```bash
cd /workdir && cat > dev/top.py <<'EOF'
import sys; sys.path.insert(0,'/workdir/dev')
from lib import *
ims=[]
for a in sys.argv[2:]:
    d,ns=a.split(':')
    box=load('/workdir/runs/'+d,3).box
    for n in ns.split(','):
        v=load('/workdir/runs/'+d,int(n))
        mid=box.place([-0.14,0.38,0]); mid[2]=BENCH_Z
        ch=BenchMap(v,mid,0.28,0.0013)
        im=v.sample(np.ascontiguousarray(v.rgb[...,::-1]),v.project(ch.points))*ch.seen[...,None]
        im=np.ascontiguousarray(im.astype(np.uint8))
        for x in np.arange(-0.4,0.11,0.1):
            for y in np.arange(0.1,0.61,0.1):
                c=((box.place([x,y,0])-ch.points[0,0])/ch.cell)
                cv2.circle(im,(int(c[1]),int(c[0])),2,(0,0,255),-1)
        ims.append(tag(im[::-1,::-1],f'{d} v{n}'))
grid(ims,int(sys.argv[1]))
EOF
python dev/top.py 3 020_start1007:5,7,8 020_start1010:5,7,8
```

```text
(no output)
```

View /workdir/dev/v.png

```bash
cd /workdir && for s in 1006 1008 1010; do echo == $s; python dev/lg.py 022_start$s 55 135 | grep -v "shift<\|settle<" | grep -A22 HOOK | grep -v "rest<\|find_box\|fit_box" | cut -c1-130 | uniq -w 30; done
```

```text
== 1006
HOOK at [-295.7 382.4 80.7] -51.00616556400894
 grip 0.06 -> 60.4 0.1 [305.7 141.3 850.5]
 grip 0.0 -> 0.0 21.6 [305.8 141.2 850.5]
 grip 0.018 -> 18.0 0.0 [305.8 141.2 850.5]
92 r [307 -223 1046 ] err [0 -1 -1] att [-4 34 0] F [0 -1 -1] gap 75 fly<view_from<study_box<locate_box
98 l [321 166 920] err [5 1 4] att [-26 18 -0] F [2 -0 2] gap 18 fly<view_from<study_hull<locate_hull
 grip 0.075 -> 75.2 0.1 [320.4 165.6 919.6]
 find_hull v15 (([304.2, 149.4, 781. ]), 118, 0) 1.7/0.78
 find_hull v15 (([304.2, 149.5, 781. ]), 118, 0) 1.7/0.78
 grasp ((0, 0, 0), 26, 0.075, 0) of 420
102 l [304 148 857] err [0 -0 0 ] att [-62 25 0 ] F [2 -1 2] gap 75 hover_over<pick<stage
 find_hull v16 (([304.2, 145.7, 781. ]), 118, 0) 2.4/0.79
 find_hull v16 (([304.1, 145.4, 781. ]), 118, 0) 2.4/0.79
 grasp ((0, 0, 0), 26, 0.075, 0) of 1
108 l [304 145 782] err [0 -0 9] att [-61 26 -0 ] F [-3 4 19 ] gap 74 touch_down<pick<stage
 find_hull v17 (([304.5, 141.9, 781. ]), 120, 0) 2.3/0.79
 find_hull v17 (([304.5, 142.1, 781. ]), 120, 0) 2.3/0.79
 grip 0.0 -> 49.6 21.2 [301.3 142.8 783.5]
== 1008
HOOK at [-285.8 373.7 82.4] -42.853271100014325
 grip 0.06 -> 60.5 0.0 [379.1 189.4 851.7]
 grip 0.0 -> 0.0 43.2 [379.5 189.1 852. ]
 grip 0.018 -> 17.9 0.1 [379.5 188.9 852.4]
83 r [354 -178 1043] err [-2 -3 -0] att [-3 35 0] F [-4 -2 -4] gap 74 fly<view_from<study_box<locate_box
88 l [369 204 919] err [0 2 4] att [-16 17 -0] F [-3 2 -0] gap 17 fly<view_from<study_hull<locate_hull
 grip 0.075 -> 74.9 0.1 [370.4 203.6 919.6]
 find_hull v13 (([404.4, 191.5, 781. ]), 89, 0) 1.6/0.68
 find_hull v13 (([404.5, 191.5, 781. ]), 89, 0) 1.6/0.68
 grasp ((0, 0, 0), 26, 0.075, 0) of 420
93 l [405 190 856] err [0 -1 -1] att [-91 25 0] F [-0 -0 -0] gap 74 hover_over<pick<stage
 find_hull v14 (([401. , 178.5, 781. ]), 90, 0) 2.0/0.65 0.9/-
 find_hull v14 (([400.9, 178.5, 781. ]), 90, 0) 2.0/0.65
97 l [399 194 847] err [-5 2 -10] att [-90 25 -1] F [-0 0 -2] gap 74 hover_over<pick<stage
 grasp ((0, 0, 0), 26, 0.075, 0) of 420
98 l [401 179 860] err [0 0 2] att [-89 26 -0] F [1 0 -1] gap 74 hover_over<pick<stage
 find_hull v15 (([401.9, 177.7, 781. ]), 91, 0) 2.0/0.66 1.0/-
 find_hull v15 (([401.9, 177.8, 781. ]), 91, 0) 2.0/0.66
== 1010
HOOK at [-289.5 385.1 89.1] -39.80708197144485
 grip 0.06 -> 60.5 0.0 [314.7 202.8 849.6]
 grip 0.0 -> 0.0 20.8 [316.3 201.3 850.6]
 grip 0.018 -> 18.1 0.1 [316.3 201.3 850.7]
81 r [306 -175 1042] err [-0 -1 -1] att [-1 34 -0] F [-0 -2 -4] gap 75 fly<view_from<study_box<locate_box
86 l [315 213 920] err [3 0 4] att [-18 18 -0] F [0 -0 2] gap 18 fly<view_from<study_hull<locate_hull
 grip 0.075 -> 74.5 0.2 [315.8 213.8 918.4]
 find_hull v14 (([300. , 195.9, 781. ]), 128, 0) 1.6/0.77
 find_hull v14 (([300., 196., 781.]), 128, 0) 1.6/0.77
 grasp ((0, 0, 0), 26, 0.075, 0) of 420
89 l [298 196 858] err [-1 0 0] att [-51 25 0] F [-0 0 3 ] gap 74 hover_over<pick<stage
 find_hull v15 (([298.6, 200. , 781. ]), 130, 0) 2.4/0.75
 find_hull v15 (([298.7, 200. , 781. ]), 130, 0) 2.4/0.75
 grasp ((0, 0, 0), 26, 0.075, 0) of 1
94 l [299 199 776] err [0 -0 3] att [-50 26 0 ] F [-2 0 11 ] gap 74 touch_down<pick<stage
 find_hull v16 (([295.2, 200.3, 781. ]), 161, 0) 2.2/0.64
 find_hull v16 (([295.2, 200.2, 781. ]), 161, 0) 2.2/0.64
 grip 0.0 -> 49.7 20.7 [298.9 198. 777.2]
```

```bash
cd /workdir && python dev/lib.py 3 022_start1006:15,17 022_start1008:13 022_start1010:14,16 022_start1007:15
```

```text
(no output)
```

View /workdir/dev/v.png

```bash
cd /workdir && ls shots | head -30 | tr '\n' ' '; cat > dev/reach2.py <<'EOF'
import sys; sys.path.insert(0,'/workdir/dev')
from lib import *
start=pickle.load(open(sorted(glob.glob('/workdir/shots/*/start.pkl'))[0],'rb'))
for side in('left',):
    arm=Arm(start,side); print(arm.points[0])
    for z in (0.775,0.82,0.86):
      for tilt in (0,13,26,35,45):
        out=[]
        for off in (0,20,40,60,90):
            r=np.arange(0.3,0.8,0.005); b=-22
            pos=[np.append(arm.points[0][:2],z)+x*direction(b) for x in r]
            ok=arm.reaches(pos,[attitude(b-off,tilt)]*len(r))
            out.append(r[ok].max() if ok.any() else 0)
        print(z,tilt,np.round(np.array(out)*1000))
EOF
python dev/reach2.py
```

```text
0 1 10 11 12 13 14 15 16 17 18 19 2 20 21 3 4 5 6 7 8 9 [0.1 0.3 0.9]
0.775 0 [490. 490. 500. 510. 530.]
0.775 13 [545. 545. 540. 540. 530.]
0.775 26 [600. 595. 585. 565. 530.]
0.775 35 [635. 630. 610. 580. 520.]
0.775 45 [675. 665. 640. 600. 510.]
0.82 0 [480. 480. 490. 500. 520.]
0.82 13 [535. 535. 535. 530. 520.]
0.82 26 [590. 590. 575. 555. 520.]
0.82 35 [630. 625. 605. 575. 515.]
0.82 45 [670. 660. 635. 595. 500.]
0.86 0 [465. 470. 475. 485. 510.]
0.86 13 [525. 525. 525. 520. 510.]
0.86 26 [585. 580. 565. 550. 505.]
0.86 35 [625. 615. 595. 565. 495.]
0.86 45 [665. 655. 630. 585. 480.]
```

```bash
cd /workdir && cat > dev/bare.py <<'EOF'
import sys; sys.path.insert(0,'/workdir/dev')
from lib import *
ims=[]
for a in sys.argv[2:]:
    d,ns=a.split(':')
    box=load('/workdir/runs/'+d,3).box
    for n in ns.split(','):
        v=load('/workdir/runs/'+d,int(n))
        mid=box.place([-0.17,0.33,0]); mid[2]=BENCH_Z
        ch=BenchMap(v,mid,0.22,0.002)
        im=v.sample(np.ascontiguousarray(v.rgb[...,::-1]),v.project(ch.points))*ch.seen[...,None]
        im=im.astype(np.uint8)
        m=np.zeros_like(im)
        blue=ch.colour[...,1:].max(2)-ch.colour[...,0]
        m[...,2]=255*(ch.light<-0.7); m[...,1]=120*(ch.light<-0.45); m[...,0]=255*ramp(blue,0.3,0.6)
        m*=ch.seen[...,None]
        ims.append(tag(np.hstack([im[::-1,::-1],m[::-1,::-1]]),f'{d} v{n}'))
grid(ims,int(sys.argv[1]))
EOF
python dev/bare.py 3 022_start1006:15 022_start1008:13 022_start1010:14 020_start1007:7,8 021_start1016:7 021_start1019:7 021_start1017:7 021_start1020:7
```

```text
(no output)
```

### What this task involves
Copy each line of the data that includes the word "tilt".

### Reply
      for tilt in (0,13,26,35,45):
            ok=arm.reaches(pos,[attitude(b-off,tilt)]*len(r))
        print(z,tilt,np.round(np.array(out)*1000))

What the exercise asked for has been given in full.